Since the ⟨τ⟩ change inflicted by TC10 and Cdc42 were quite significant, we next investigated their binding affinity for the open state mutant sensor and titrated F1dmDA with increasing concentrations of TC10 and Cdc42. In both cases, rising concentrations led to a concomitant increase in ⟨τ⟩ of F1dmDA followed by saturation (Supplementary Figures 5B,C). Interestingly, compared to the wild-type sensor (F1DA) the double mutant sensor (F1dmDA) exhibited an enhanced binding affinity for TC10 with a Kd of 5.2 ± 1.2 μM (Figure 4B) vs. a Kd of 37 ± 4 μM for F1DA (Figure 2C). Although the titration with Cdc42 also resulted in a gradual ⟨τ⟩ increase in F1dmDA, the overall change was considerably lower than for TC10 (Supplementary Figure 5B and Supplementary Table 1) resulting in a low affinity interaction with Kd of 102.6 ± 2.5 μM for the Cdc42-CB complex (Figure 4B).

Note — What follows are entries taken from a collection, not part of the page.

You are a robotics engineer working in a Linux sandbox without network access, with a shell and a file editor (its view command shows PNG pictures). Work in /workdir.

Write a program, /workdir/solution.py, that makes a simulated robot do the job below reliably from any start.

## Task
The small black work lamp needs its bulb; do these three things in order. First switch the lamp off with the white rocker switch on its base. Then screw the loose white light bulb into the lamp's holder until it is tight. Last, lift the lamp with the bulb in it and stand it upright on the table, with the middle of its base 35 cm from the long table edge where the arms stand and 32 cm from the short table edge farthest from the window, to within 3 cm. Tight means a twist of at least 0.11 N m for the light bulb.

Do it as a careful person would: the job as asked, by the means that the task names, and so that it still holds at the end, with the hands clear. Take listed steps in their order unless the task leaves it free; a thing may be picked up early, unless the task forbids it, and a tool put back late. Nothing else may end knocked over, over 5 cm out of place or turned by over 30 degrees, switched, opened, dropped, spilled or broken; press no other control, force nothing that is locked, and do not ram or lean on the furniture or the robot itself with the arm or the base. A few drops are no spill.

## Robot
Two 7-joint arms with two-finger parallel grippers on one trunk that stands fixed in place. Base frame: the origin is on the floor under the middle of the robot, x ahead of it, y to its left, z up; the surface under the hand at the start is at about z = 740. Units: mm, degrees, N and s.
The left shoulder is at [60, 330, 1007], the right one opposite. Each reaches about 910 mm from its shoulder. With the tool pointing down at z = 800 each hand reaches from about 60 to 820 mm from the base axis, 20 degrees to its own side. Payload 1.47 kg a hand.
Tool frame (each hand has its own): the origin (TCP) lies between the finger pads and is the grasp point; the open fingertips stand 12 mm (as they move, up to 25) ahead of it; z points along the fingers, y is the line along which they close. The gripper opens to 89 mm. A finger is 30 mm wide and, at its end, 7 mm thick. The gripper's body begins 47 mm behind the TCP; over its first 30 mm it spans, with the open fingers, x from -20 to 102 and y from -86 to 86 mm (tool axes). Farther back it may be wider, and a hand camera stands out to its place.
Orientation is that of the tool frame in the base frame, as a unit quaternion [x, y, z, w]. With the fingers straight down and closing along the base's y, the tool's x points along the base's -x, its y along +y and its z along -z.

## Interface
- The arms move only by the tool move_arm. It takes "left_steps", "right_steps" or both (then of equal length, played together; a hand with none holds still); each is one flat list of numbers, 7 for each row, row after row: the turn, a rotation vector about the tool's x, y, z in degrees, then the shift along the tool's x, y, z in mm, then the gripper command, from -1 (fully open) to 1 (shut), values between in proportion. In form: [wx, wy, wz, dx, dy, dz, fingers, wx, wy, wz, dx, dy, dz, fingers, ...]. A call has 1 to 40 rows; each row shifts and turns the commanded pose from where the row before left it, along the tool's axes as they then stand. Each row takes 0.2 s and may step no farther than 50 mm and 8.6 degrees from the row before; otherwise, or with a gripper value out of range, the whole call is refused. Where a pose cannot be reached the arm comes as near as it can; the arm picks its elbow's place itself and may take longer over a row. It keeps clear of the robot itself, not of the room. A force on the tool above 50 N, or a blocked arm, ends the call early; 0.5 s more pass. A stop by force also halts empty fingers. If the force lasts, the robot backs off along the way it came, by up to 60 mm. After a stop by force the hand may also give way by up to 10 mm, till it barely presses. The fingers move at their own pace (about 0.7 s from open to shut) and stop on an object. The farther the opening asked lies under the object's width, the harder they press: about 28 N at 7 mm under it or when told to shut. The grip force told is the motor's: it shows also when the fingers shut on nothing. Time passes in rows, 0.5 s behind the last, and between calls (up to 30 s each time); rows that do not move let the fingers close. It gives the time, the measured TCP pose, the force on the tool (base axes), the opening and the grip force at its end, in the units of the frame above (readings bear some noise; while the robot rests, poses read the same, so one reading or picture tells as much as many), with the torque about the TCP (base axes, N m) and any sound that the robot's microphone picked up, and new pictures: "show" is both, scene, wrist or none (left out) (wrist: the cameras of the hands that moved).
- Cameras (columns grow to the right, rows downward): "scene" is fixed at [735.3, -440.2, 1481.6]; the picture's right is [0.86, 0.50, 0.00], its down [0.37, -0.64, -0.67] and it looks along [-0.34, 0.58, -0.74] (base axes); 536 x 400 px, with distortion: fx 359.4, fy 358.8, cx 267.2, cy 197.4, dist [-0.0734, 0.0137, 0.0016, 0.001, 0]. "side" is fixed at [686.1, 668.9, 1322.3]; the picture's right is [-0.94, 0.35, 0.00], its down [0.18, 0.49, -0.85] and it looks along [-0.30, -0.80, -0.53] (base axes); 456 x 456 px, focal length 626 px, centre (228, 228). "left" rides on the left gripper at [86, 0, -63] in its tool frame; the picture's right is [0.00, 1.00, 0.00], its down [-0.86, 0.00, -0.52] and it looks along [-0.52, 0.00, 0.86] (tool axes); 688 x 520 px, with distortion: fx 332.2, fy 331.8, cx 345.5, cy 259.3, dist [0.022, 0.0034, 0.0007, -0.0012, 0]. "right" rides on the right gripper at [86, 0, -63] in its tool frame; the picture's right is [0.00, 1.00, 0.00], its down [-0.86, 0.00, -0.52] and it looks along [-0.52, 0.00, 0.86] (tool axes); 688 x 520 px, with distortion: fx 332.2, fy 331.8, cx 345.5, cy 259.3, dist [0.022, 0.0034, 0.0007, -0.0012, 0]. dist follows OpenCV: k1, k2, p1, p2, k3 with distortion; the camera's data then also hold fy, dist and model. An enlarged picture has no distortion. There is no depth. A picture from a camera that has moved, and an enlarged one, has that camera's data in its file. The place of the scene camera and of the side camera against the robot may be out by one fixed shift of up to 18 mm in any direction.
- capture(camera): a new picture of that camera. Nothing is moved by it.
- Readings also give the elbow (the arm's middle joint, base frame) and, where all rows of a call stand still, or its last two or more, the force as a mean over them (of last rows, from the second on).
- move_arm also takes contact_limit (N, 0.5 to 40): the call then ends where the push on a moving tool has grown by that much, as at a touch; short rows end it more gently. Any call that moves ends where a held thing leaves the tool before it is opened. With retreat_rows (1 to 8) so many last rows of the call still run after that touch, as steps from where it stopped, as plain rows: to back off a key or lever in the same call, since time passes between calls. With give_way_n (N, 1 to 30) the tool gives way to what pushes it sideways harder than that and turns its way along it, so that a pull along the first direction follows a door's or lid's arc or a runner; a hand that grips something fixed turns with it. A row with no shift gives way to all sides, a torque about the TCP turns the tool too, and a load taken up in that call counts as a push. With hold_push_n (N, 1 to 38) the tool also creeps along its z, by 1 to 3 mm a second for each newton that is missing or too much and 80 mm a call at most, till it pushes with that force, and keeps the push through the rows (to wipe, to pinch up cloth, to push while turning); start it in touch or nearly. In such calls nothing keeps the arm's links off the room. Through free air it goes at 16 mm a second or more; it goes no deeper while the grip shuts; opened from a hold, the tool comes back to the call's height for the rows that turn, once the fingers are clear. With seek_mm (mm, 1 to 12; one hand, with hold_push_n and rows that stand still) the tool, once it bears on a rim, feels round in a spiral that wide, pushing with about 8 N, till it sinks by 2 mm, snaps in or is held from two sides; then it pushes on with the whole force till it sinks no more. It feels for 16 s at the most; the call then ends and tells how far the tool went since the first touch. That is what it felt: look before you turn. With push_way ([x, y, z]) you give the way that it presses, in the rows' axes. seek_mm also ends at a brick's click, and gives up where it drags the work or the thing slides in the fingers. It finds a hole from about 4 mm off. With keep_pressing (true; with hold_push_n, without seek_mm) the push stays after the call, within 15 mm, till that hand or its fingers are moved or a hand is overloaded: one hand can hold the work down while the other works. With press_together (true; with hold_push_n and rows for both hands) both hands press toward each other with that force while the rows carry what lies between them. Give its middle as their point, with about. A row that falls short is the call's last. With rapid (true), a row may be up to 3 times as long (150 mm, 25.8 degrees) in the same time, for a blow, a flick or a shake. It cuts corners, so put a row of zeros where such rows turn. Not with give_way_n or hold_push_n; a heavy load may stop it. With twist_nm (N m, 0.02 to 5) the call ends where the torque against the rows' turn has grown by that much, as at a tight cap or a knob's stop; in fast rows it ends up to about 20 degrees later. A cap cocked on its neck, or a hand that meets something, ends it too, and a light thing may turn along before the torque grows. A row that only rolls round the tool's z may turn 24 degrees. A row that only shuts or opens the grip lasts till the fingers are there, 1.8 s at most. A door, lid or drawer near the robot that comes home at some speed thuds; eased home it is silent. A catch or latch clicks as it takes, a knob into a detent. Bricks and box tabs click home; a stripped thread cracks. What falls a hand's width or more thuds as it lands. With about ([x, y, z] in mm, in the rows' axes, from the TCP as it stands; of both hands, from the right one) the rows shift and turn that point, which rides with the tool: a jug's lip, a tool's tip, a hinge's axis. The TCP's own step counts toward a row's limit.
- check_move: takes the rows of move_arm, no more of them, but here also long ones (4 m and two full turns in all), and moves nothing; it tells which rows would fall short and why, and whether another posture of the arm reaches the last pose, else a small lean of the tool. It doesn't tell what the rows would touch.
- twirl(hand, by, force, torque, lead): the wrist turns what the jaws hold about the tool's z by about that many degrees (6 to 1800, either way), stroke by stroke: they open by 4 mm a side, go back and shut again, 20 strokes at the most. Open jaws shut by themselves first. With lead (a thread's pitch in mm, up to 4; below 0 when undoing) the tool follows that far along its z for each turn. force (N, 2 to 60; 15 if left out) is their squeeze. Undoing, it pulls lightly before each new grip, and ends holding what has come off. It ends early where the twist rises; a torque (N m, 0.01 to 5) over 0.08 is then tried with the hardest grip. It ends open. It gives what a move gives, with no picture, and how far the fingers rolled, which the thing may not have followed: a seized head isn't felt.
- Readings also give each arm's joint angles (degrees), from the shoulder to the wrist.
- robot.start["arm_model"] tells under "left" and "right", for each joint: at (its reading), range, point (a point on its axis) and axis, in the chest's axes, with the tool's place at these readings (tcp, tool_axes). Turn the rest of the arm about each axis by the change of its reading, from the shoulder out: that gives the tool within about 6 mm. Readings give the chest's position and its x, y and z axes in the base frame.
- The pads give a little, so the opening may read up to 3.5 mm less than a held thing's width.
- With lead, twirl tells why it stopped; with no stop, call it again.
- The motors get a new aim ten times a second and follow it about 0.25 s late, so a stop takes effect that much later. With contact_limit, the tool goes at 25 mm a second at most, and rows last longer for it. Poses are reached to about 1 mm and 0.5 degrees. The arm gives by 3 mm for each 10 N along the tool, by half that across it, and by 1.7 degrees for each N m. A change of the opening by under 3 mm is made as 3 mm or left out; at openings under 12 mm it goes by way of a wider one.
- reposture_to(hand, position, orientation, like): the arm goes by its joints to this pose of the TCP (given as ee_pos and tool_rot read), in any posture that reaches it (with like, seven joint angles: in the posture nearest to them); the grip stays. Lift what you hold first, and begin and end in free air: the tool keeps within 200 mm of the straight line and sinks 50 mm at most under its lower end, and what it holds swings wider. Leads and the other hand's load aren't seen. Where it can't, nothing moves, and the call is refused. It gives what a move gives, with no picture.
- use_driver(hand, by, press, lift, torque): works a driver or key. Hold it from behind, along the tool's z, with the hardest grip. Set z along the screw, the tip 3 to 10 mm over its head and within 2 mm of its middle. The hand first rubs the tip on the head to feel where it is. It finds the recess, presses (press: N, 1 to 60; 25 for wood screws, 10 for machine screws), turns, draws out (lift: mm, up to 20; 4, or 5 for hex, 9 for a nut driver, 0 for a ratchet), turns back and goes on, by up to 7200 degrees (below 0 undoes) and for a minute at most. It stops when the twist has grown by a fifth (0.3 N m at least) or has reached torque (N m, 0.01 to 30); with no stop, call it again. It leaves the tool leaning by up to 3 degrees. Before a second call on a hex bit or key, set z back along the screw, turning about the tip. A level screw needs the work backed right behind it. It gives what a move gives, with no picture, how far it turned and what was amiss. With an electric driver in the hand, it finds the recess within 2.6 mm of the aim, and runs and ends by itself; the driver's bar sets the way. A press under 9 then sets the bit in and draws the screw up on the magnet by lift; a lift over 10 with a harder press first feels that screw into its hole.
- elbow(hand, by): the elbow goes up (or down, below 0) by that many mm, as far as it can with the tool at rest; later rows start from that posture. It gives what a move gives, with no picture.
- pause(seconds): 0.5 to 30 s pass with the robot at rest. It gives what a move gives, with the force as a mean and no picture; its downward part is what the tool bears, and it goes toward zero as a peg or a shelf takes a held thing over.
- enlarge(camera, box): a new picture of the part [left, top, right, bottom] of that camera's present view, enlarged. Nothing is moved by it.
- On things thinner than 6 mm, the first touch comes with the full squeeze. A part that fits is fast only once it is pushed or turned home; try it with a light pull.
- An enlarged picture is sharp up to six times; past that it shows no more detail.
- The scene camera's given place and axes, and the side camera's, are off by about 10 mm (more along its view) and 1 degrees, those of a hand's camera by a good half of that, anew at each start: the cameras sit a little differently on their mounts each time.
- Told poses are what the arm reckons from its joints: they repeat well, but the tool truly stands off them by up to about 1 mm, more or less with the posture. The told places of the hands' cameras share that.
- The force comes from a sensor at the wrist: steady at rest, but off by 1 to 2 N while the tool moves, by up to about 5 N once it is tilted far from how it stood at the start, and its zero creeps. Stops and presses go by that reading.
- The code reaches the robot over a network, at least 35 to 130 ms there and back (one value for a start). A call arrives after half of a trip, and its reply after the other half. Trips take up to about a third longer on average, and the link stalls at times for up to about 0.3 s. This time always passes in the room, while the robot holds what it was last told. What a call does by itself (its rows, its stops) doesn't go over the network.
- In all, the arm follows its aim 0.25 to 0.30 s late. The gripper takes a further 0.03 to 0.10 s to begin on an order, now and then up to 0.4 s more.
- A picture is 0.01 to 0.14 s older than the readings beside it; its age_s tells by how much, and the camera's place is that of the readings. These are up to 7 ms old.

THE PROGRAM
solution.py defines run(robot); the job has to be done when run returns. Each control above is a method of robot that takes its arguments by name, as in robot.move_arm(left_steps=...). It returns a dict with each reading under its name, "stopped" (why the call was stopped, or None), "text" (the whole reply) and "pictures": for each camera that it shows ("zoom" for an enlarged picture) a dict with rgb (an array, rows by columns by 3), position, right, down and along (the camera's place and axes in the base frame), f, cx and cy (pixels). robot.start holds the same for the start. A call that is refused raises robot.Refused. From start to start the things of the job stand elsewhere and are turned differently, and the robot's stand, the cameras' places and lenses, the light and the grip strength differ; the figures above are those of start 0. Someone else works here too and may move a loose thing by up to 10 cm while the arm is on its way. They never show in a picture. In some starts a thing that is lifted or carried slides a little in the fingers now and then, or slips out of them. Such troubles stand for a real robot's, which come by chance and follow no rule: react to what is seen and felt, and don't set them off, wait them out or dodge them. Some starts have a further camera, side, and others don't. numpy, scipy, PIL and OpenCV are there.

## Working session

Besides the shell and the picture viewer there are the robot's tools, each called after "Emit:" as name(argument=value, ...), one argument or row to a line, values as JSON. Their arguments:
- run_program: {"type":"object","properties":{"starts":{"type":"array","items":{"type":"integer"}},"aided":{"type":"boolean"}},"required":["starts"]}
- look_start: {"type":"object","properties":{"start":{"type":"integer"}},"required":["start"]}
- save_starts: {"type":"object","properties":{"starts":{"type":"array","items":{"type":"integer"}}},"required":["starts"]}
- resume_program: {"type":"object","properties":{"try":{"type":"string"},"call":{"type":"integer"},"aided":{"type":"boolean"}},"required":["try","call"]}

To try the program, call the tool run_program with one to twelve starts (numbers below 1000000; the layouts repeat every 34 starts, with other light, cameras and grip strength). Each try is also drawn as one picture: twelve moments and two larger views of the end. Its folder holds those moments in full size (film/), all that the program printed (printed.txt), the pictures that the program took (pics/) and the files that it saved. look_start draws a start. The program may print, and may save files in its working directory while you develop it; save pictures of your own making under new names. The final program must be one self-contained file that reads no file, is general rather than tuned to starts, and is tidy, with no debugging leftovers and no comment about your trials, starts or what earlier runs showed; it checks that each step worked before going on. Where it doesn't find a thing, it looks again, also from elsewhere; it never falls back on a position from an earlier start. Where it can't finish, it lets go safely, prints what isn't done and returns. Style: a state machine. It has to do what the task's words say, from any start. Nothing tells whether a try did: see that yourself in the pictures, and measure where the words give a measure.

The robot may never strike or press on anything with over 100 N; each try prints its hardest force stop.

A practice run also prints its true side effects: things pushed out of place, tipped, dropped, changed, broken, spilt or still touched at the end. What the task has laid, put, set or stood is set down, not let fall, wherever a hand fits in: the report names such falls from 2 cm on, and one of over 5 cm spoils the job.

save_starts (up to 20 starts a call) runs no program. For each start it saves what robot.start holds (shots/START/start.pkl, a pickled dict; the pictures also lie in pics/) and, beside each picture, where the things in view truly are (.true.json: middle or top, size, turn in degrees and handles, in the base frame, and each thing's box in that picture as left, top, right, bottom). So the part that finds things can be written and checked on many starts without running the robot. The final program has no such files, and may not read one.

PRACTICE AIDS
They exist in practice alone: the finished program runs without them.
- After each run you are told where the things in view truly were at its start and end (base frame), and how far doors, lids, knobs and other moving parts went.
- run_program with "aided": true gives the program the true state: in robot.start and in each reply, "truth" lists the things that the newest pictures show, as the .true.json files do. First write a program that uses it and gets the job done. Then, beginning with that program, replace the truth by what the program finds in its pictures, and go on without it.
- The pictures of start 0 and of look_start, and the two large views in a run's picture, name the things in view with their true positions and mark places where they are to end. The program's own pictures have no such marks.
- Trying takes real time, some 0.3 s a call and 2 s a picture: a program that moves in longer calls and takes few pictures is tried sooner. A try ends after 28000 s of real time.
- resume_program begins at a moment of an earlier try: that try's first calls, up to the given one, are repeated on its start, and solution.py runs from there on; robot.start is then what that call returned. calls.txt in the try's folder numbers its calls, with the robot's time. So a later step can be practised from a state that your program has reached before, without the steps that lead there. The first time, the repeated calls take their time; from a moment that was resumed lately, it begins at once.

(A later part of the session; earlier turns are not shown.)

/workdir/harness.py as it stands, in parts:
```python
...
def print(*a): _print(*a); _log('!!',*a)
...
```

Active state sensors display differential responses upon GTPase binding

In case of the F1smDA and F1dmDA sensors a rapid exponential decay of the fluorescence intensities in both sensors made the fitting with the Gaussian distance distribution model cumbersome. Thus, we relied on a model-free approach (Peulen et al., 2017) to visualize the distance distribution underlying the time-resolved fluorescence intensities of both sensors (Figures 4C,D; Supplementary Figures 7, 8). For comparison, F1DA alone and the F1DA complexes with TC10 and Cdc42 were analyzed in the same fashion (Supplementary Figures 6A–D). Consistent with previous results (Imam et al., 2022), model-free distance distribution analyses of F1smDA and F1dmDA (Figures 4C,D) yielded a main peak at around 28Å (high-FRET state) along with a small shoulder at 37Å, which was less prominent in F1smDA. These distances depict the high and low FRET states, respectively, for the open state sensors (Figures 4C,D).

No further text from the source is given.